I have been surprised that the Boggle code runs about 4x slower on the GCP machine than on my M2 MacBook. I don’t have enough experience running CPU- and RAM-intensive cloud jobs to know whether this is normal.


Similar experience at DigitalOcean where, in 2023, I rented a VPS with dedicated cores to compute on some decent-sized dataset and it turned out to be slower than the 2012 laptop CPU that I use as my main server! That laptop has an i7-3630qm iirc, not sure what DO claimed they give you but it was slower

The storage i/o speeds were also crap (quoting myself here from the notes I made at the time) compared to what I got soon after when I bought a 70€ TLC SSD as upgrade for the laptop-server. They claim it runs on SSDs but, if it does, they're the world's cheapest bulk data SSDs or they have a bottleneck in ferrying data between the SAN and the VPS host, even for sequential r/w (that it has higher iops latency, I could understand)

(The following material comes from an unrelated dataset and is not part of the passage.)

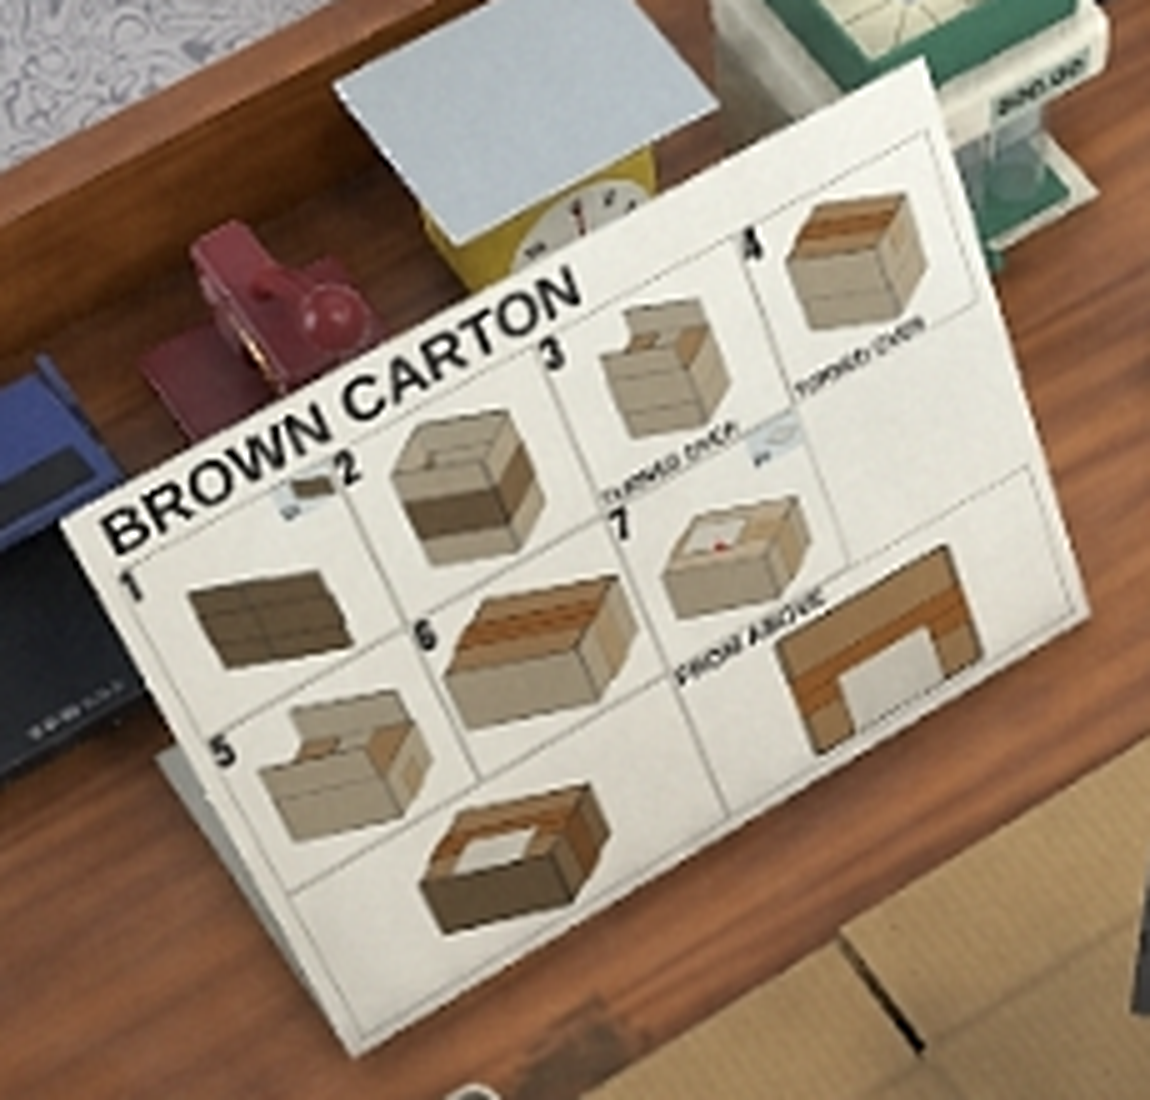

At work, we sometimes use AWS GPUs for password cracking (we do security audits and sometimes find hashes). The GPUs that employees have just to play some games are faster than these and cost a lot less to operate, but we can't put customer data on private systems

For occasional problems that can be parallelised, sure, rent a hundred temporary systems at a cloud farm for two days; but in general I just can't recommend it to anyone. It costs an arm and a leg compared to cheaper providers or buying hardware yourself (if you're into being the sysadmin). The "we have a fleet of systems on stand-by for you" (so you can scale on demand) is a big premium that most seem to be unaware of that they're paying implicitly


You can possibly do a lot better with dedicated servers (bare iron) than VPS. Particularly, "dedicated core" VPS are actually dedicated threads, so you get one real core per two vcores.